By Bev Caswell
Last week, the Robertson Program had the wonderful opportunity to present our research alongside two educators from one of our partner school boards, the Rainy River District School Board. Kindergarten teachers Michelle Cain and Nicole Thomson presented the collaborative work of the M4YC program and shared their own classroom research with an audience of scholars at the very prestigious International Mind, Brain and Education Society (IMBES) conference on September 15-17 in Toronto.
Our very own Zack Hawes organized this well-attended and highly engaging symposium titled Integrating Mind, Brain and Education through Teacher-Researcher Collaboration. The session involved teachers, researchers, and school board consultants presenting a teacher professional development (PD) model that offers a promising approach to bridging the gap between research and practice.
Our colleagues Dr. Cathy Bruce and Tara Flynn (Trent University), along with Petra Le Duc, presented our classroom-based teacher professional development (PD) model. Dr. Joan Moss and Zack Hawes then shared how children in our experimental sites have demonstrated significant pre-post gains in spatial reasoning, geometry, and basic number skills and numeration.
There was great excitement when word came that classroom teachers would be at the conference! Cognitive scientists are always looking for ways to work with teachers to bring research to practice and have classroom practice inform research.
Michelle and Nicole did an outstanding job of emphasizing the importance of embedding research within everyday classroom practice. They shared how they implemented the Math for Young Children PD model in their own classrooms and conducted their own research study using a randomized controlled trial study adapted from Siegler’s Number Line Study. The audience was fully engaged and highly interested in all aspects of their presentation.
Over and over again during the three-day event, many scholars of distinction were excited to meet Michelle and Nicole and hear about the work they have been doing in their classrooms.
Nicole and Michelle had the opportunity to meet Dr. Greg Duncan, Distinguished Professor in the Department of Education at the University of California, Irvine and an adjunct faculty member at the Institute for Policy Research at Northwestern University. Dr. Duncan is well known for his study using longitudinal data sets, showing that early math skills have the greatest predictive power of later school achievement, followed by reading and then attention skills (Duncan, et. al, 2007). We often refer to his work in our PD sessions. Read more about Dr. Duncan here.

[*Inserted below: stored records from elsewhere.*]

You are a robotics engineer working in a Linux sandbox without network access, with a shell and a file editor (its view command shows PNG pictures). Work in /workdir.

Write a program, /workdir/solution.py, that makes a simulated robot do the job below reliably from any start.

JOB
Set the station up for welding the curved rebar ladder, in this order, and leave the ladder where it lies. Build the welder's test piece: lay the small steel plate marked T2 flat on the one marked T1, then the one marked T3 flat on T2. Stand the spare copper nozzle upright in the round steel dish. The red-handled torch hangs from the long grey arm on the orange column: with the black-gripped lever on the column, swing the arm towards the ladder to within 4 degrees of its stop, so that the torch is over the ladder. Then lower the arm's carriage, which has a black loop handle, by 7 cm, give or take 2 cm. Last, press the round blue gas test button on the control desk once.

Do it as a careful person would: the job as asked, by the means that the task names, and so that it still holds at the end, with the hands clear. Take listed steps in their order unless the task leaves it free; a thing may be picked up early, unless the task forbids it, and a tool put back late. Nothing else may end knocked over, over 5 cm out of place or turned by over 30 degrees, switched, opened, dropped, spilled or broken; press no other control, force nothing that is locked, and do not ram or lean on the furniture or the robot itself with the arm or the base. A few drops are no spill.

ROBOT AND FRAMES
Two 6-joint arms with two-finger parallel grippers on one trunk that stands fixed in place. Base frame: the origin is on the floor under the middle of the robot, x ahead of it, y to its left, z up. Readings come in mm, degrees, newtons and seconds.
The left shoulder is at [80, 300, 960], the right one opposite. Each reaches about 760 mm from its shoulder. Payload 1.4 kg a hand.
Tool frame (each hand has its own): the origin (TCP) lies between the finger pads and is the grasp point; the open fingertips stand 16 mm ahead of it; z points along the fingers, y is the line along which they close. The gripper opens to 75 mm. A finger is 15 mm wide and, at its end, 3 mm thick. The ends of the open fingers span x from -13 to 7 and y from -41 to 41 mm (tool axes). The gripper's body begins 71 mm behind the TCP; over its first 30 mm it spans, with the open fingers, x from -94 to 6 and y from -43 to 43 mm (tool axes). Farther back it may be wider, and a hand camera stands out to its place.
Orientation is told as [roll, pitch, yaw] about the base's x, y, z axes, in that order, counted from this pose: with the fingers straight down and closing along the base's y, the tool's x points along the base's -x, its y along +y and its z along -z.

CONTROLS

They also had the opportunity to meed Dr. Douglas H. Clements, Professor, Kennedy Endowed Chair in Early Childhood Learning, and Executive Director of the Marsico Institute of Early Learning and Literacy at the University of Denver’s Morgridge College of Education. Dr. Clements created the “Building Blocks project,” exemplary early years mathematics materials and complete mathematics curriculum. Read more about Dr. Clements here.
Thank you to the Rainy River District School Board for your continued collaboration and support. Thank you Michelle and Nicole for all of your hard work and commitment to this project. Thank you to Cathy Bruce, Tara Flynn and Petra Le Duc for your partnership. Thank you to Dr. Joan Moss and Zack Hawes for your wisdom and leadership. Thank you to IMBES for inviting us to present at such an important event.